Now, I could barely hear the sounds of the monkeys in trees, and I didn’t see one land crab in the park that wasn’t dead. The only monkeys I saw were the ones on the beach waiting to be fed by tourists.

One of the many beautiful sunsets in Manuel Antonio, Costa Rica

I was there with Jess and Dani from Globetrotter Girls. Dani had never been there before, but Jess had visited in 2000, and we both lamented the change.

“We might as well be in America,” she said. “This could be Hawaii, California, or Florida.”

Manuel Antonio had me wondering if development could be too much of a bad thing. A while ago, I wrote a post called How Travel is Bad for the World. In it I said:

“Traveling is not the most eco-friendly of activities. Flying, cruising, eating out, and driving around all have a negative impact on the environment. Most people, when they travel constantly, use towels in hotel rooms, leave the air conditioner going, or forget to turn off the lights. Jet-setting around the world in airplanes or driving around in an RV all contribute to global warming. Between waste, development, and pollution, we’re doing exactly what The Beach said we would do — we’re destroying the very paradise we seek.”

One of my favorite travel books is The Beach. I relate to the theme of the book all too well. It’s about how travelers, especially backpackers, look for paradise that doesn’t exist outside their heads and how even when they find something great, they end up ruining it.

On the road, I often encounter travelers who talk about how good a place was 10 years ago, but how “the tourists” have ruined it now. It’s always said with snide superiority, and I hate it.

“If you don’t like it, why are you back?” I say to them.

Now, having come back to a place I haven’t been to in seven years, I wonder if I’m being like those travelers. Have I become jaded, or am I simply romanticizing the past?

Taking a photo of a monkey in the thick lush jungles of Costa Rica

Certainly, development has brought many great things to Manuel Antonio. The local economy is booming now that there’s a lot more work for locals. There’s more money for better roads and infrastructure. The water is now clean to drink. There are more accommodation options for visitors. The pollution and environmental destruction you see in so many beach towns isn’t here yet. I can still swim in the water, the park hasn’t been cut down, and the roads aren’t filled with trash.

But what about the heart of a place?

Has development destroyed the soul of Manuel Antonio? I noticed that prices are a lot higher, and there are a lot of big hotels that are in no way environmentally friendly. The road from the nearby main town of Quepos is now filled with hotels, and the jungle that was there is gone.
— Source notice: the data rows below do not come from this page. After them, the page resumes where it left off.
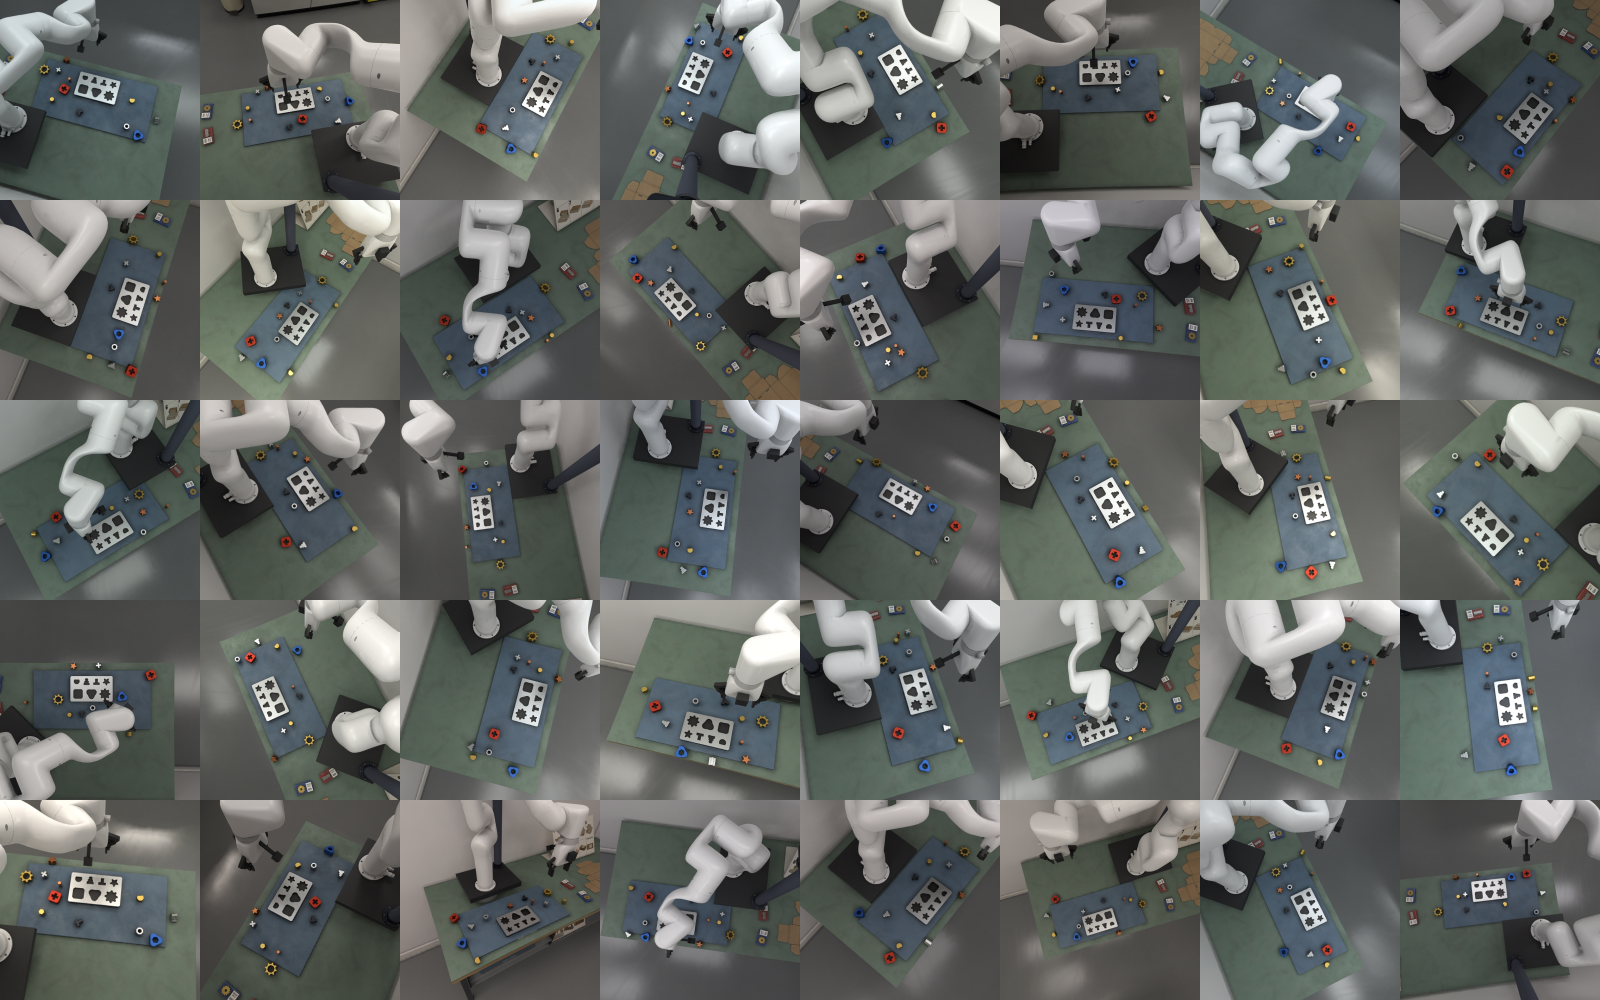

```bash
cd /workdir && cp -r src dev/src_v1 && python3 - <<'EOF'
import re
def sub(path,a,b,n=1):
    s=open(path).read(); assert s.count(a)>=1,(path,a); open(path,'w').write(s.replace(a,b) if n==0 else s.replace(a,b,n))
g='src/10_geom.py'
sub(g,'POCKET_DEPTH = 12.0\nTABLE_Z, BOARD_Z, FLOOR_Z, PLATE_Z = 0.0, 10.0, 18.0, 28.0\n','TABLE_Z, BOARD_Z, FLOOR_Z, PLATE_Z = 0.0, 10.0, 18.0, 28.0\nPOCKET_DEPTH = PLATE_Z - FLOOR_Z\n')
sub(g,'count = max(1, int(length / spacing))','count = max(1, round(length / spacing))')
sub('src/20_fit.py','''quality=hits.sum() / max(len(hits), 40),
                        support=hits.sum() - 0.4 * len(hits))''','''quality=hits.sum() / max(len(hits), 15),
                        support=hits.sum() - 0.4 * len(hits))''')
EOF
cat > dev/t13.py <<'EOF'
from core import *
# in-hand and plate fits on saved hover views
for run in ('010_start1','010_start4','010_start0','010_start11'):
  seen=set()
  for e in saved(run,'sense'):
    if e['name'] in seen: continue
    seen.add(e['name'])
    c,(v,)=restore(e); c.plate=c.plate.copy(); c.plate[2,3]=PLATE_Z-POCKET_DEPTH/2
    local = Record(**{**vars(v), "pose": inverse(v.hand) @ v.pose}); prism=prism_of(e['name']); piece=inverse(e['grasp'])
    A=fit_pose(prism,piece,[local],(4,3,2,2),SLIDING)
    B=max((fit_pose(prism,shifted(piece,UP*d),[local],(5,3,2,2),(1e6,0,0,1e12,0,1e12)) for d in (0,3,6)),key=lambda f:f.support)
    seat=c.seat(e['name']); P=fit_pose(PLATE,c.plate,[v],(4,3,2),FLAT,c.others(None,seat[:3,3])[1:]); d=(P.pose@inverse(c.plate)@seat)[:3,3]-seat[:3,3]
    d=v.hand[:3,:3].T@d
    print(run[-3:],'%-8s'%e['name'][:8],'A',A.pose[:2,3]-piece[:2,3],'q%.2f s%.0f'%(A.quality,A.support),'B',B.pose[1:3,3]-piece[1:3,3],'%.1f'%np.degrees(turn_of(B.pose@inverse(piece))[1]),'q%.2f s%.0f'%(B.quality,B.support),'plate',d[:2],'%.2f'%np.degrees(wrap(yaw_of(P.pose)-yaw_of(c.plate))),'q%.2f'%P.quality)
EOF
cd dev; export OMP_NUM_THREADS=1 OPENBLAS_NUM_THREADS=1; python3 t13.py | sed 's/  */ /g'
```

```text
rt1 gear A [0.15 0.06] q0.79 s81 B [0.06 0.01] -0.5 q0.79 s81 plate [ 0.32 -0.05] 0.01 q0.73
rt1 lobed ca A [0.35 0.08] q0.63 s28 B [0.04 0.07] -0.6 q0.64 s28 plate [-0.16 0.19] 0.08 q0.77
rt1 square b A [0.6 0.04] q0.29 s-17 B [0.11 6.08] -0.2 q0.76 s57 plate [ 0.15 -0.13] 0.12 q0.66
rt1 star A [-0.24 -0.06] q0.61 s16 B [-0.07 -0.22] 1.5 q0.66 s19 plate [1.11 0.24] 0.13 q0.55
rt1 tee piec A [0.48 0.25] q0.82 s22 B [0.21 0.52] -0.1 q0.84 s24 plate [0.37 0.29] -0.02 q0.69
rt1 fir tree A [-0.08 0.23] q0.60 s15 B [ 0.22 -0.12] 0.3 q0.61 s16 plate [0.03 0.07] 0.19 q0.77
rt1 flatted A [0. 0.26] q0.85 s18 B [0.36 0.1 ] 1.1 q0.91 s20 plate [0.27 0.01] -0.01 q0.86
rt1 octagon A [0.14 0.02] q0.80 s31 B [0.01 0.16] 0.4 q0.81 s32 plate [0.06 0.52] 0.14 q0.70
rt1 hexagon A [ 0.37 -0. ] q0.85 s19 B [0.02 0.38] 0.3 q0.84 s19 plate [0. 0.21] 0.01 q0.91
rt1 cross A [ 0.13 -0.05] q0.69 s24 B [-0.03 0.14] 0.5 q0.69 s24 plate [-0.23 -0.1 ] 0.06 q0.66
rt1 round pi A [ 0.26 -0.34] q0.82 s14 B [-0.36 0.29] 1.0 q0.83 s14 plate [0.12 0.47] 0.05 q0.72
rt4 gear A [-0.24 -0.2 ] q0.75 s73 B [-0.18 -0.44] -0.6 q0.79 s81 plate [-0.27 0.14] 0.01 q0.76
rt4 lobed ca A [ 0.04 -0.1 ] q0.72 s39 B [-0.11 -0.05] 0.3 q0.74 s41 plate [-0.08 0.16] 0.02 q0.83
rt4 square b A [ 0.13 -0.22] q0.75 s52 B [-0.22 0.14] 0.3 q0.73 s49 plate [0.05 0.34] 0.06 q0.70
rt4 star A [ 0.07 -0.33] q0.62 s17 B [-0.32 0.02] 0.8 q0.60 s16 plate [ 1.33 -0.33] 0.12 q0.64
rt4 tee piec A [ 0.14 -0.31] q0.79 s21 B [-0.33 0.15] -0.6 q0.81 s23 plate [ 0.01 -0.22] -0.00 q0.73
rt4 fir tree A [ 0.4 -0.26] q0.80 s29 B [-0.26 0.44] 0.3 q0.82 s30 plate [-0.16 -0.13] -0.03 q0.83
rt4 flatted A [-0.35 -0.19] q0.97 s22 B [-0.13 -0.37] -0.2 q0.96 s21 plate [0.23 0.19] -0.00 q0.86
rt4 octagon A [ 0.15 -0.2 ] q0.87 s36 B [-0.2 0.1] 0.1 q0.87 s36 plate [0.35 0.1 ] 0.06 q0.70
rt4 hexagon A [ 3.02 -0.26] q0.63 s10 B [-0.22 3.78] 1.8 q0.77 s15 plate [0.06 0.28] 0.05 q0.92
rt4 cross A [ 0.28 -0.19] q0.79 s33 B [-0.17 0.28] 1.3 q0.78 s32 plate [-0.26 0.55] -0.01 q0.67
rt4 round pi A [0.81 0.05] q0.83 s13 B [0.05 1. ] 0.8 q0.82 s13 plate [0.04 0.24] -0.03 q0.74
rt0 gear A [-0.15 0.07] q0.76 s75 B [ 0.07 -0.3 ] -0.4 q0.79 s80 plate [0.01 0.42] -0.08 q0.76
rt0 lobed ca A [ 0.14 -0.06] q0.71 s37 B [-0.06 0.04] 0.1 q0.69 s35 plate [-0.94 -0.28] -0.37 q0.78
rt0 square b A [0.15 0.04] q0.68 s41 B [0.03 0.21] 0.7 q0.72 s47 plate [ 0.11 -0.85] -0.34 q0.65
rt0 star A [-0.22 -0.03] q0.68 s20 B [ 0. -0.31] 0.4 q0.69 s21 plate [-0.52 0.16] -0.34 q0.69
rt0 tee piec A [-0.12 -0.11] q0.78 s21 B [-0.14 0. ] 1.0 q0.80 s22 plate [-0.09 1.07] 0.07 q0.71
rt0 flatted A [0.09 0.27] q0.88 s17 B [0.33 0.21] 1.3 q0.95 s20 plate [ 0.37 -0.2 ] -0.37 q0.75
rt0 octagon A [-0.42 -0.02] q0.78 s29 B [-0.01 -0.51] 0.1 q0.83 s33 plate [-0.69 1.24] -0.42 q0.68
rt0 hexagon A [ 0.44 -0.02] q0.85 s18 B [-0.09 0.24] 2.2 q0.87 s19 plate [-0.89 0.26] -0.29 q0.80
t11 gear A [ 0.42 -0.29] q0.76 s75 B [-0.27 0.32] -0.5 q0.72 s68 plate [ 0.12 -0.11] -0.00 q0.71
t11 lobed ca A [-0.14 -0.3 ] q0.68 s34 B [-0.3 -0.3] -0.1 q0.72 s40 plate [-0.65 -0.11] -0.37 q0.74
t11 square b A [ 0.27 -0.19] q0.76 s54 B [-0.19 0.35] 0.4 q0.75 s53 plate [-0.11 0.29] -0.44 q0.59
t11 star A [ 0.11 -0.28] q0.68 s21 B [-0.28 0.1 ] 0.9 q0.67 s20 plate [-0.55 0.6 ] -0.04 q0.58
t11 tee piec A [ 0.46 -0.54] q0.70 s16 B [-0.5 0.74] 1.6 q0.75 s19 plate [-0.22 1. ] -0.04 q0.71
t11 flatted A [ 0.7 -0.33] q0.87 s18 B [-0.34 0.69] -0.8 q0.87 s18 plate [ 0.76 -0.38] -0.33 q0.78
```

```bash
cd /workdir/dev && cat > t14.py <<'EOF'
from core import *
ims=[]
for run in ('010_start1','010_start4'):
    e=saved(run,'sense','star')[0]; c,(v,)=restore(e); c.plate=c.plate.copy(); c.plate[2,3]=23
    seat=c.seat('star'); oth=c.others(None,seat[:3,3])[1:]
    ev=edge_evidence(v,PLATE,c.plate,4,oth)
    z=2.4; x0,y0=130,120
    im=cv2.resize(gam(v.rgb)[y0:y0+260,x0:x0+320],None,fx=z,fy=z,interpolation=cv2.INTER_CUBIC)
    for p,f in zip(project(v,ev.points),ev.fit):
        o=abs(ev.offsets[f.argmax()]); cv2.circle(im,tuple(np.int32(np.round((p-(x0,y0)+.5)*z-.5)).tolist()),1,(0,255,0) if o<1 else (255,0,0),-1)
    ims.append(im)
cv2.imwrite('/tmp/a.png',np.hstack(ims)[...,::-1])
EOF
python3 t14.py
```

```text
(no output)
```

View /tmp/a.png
Most apparent to me was the lack of animals in the park, which have almost certainly been scared away by the sudden influx of people hunting them down for that trophy travel photograph.
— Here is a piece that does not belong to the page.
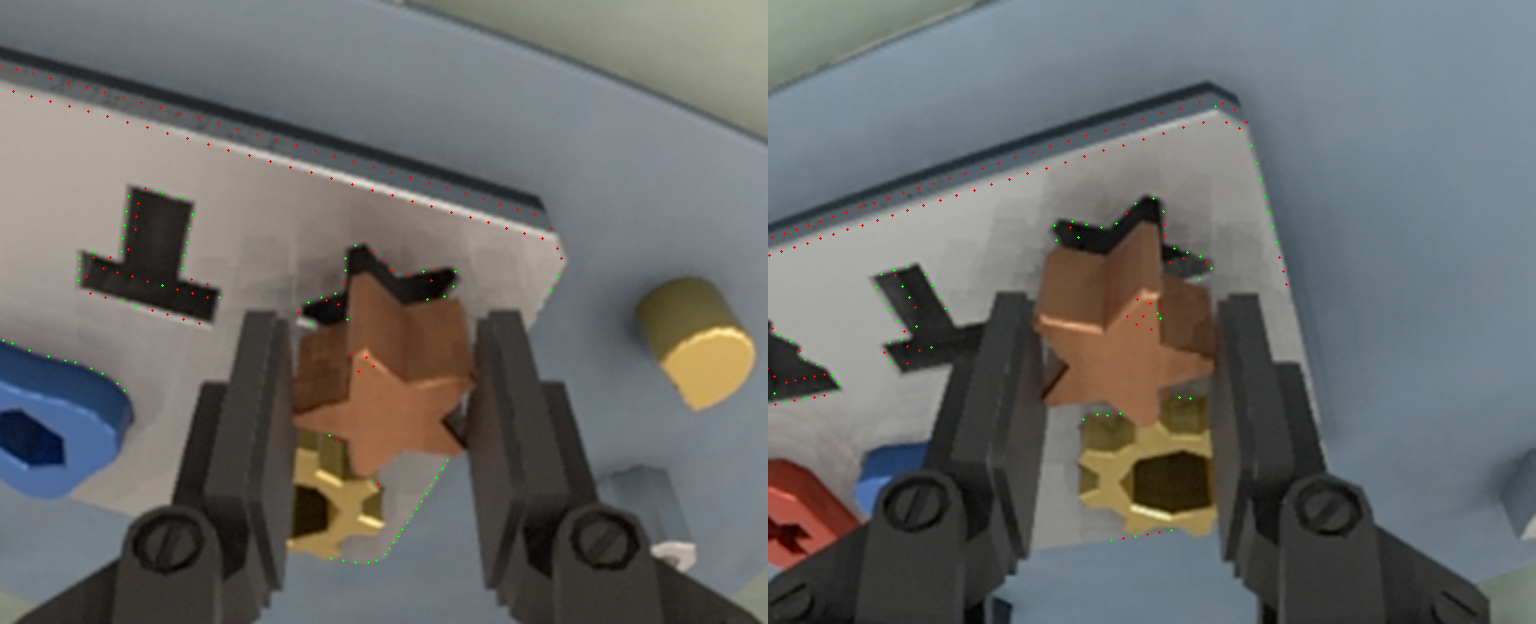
A large crowd of travelers looking at wildlife in Manuel Antonio

I can’t help thinking that what made me love this place has disappeared.

“There are too many people here,” I told Jess. “It’s too touristy now.”

And after I said it, I thought back to those travelers I’ve met and thought, “Ohh, no. Have I become that person? Have I become what I hate?” But now, I see the big point those travelers often so ineloquently try to make.

It’s not that the place is bad now. What those travelers are really upset about is that the image in their mind is ruined. What they remember…what they came back for…isn’t there anymore.

The romantic picture they painted is gone. And with it their innocence.

Yes, there’s more of everything in Manuel Antonio. It’s far more developed, but that doesn’t make it bad. It doesn’t mean that it’s “ruined.” I still recommend Manuel Antonio to travelers, and I’ll probably go back there again.

What really upset me is not the development in Manuel Antonio but my own loss of innocence. It was the realization that the romantic image in my head isn’t reality now. Places change. They don’t stay the same.

As much as we want that place to always be how we left it, that can never happen. We can never simply insert ourselves back into the past and into our memory. Life is linear. It changes.

In the end, Manuel Antonio was never ruined. My false image of reality was, but in the long run, it’s simply better to enjoy places as they are and not lament how they used to be.